Rangers do with out controversial defender Tony DeAngelo

Tony DeAngelo is likely made in New York. (Photo by Jeanine Leech / Icon Sportswire via Getty Images)

It turned out that Tony DeAngelo wasn’t worth the effort.

The New York Rangers finally made that decision on Sunday morning, using the defense attorney and magnet of the fifth year to controversy over waivers.

According to The Athletic’s Rick Carpiniello, the decision was made after DeAngelo and Rangers netminder Alexandar Georgiev were embroiled in an argument in the tunnel after losing New York overtime to the Pittsburgh Penguins on Saturday. The argument was quickly broken off, according to Carpiniello, but Georgiev was taken out of practice on Sunday for “maintenance”.

DeAngelo was on the ice in four of Pittsburgh’s five goals in the defeat prior to the Georgiev incident, but most of the issues the defender was involved in had nothing to do with performance on the ice.
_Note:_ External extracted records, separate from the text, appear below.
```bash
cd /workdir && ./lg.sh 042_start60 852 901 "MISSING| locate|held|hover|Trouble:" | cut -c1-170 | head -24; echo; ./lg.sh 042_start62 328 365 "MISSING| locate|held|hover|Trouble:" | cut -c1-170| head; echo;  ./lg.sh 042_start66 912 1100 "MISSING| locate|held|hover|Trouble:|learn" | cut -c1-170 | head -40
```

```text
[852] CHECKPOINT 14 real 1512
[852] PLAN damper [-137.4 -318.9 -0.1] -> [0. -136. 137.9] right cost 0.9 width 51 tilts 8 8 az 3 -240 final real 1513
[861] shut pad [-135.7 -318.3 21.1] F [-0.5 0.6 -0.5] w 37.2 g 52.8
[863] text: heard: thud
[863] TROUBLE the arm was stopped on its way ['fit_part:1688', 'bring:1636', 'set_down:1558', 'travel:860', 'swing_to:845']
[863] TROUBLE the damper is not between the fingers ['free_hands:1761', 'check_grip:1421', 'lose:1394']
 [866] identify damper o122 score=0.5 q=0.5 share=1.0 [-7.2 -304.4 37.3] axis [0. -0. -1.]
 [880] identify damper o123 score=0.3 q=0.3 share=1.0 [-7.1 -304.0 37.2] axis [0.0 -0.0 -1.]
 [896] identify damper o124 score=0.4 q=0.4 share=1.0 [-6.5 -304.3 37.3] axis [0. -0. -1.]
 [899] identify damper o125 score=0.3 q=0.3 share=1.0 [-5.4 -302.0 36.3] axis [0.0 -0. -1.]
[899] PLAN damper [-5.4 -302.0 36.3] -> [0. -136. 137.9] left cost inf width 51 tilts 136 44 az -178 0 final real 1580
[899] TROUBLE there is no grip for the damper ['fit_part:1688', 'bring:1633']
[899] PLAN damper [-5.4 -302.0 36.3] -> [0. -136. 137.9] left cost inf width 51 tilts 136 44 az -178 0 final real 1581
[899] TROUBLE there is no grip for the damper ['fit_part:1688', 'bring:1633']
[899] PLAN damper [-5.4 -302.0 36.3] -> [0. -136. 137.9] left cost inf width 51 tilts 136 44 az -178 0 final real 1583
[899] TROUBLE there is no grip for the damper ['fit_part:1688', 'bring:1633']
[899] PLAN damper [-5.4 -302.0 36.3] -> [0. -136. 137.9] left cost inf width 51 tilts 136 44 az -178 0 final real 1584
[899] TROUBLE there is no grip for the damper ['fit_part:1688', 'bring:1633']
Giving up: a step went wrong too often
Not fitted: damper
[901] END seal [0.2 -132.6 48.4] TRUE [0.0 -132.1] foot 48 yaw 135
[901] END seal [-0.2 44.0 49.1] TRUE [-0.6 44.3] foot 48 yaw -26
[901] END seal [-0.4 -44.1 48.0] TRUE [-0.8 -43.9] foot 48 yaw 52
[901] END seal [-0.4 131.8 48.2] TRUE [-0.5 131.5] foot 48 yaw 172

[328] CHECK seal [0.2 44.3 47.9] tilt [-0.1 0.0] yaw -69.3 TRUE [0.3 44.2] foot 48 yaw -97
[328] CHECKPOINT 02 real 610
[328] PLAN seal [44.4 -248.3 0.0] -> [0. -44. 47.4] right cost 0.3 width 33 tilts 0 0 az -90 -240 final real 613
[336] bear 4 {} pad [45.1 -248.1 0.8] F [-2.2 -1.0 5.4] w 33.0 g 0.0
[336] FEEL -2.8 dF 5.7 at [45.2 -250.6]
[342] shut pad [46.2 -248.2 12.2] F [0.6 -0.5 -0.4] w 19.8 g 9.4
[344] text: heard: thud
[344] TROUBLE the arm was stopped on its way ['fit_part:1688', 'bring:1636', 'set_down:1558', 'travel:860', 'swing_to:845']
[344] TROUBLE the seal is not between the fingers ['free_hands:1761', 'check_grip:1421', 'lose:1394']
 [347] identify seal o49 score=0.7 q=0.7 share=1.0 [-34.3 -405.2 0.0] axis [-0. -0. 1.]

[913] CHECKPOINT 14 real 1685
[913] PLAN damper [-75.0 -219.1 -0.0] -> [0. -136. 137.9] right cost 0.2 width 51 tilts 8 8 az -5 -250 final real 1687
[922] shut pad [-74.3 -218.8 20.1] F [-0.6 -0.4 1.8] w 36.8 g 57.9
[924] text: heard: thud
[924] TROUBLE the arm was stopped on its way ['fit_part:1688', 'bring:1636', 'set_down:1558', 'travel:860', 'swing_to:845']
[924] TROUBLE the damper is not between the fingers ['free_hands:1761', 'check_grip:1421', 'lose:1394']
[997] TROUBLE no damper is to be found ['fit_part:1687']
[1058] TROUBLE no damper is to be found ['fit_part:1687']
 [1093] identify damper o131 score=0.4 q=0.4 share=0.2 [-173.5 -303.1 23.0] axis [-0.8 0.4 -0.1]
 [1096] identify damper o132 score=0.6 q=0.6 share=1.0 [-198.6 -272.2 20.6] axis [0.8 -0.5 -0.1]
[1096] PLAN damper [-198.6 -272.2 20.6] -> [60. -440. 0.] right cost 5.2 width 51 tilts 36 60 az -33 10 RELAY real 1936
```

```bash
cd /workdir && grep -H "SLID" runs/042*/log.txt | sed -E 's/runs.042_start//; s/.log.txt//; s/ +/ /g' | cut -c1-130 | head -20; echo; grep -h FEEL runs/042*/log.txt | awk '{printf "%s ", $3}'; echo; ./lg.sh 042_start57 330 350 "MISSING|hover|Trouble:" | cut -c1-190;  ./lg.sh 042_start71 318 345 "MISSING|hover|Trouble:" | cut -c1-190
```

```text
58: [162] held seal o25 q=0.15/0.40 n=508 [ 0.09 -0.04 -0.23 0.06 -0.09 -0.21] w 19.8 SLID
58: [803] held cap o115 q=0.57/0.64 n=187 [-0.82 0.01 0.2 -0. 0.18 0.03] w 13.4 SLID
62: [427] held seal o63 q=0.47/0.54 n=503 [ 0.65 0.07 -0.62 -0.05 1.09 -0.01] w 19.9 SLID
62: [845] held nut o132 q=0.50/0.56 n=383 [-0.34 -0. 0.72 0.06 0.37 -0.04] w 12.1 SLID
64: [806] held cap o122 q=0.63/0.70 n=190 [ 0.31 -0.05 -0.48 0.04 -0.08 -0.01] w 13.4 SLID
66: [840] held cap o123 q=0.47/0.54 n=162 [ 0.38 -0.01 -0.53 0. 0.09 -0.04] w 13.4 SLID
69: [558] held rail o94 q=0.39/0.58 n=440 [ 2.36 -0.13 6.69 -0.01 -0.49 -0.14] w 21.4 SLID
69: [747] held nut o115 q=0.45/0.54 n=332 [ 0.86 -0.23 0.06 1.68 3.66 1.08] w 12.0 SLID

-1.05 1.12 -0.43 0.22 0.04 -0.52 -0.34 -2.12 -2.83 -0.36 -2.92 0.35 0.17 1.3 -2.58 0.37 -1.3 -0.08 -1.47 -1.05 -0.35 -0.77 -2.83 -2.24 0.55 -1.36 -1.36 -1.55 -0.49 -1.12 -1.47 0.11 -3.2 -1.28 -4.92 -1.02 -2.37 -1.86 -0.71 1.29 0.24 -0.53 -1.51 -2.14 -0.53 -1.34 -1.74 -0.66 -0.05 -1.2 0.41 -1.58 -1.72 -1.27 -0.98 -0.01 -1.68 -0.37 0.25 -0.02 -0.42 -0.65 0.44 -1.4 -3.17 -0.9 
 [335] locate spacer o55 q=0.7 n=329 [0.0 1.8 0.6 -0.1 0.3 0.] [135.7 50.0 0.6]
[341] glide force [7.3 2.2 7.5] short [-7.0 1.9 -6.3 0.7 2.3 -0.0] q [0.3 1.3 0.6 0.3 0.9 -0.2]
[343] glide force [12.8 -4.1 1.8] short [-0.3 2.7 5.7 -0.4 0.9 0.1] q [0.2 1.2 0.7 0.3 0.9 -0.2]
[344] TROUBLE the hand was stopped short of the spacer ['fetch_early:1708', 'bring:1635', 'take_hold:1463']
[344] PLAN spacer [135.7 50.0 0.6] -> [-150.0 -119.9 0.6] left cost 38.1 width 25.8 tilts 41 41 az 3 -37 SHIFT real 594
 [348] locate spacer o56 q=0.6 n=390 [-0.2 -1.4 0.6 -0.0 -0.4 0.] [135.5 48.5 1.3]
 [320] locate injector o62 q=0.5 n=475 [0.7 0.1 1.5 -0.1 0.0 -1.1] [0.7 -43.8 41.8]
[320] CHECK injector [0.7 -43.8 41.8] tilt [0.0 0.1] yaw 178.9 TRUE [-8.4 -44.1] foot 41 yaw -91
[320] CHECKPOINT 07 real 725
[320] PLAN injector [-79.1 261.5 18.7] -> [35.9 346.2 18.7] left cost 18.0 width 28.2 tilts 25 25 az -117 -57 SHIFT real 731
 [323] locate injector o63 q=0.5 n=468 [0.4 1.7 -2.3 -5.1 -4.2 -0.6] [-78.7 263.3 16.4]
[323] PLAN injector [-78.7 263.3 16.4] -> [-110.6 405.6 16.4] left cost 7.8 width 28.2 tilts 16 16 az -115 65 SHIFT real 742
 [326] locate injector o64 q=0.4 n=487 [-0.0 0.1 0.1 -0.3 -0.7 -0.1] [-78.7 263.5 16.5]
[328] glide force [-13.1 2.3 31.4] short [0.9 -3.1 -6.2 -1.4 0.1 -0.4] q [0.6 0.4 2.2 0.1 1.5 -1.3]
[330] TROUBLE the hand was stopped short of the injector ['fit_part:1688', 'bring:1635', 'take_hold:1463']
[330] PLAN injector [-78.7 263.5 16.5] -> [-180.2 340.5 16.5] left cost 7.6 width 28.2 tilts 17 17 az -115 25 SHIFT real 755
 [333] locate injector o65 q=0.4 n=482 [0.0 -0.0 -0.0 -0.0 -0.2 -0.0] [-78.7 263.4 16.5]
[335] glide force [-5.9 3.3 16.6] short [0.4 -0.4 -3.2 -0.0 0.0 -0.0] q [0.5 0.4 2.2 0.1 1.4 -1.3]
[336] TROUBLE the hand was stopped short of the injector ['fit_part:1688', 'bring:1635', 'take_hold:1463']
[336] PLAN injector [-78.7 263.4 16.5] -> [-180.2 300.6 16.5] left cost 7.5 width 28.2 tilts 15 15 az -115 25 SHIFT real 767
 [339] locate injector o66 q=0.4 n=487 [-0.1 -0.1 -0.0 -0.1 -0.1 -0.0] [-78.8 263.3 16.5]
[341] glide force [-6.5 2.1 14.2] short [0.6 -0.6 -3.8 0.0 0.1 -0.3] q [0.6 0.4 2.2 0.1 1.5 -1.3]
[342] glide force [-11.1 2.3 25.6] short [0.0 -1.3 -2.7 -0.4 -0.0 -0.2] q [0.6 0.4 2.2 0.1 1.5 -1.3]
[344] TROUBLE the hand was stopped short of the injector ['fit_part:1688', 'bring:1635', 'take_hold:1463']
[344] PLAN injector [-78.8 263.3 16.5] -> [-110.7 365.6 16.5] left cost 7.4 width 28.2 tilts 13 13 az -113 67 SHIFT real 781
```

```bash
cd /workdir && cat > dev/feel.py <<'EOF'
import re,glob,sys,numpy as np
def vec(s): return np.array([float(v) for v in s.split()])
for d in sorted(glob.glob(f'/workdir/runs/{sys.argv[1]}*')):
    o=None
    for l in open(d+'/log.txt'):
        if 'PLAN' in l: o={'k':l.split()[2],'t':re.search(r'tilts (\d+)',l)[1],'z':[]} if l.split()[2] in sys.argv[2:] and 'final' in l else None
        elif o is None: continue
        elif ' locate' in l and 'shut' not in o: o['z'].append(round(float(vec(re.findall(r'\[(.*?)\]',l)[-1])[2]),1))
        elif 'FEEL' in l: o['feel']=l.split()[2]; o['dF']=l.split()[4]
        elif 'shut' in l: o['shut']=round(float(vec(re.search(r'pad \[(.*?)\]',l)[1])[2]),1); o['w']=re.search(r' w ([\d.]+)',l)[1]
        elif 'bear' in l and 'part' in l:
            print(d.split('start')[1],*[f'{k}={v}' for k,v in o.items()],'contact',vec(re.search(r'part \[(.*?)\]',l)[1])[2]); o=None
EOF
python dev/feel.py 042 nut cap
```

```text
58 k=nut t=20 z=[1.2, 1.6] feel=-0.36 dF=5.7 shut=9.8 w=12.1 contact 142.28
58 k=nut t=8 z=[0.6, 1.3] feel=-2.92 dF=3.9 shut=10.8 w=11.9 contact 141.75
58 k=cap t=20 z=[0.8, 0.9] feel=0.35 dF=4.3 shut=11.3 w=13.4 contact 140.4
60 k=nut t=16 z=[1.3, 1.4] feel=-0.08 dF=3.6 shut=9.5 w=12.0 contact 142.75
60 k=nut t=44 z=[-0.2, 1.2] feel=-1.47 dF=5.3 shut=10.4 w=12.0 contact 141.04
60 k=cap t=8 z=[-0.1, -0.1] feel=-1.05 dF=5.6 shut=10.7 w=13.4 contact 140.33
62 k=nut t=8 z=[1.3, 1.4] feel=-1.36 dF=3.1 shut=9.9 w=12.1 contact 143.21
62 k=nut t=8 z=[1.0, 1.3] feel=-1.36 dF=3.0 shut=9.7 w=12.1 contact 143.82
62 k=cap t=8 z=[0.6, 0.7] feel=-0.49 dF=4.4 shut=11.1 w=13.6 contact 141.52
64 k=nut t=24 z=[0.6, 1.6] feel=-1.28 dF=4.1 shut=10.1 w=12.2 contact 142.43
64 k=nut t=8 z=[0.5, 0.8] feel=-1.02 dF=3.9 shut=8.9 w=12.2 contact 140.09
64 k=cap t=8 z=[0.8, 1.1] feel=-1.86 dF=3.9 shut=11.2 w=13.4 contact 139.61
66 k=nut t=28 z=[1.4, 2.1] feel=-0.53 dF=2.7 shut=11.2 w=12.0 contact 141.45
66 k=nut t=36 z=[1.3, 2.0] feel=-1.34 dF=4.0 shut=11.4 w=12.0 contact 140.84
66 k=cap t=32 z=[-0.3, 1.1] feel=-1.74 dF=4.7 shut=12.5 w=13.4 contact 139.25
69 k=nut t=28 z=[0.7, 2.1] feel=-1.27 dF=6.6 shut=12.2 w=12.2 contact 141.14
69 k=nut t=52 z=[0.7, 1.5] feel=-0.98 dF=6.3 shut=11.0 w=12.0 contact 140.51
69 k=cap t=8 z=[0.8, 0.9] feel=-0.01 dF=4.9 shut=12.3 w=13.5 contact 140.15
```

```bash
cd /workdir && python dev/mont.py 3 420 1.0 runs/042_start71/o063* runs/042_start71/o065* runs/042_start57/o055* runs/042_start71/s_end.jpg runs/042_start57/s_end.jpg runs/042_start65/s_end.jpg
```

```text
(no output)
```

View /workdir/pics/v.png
Among them, he threw a tantrum on Twitter when former US President Donald Trump was banned from the platform and stated that he would reserve his social media presence exclusively for Parler – the social network through which right-wing extremists and conspirators launched the attack coordinated earlier this month on the US Capitol.

Ultimately, DeAngelo’s social media boycott didn’t last long.

It seems a lot that just weeks later he returned to Twitter using the pseudonym @ NYRFan92360244 to defend himself and his beliefs and to continue spitting out propaganda and general nonsense.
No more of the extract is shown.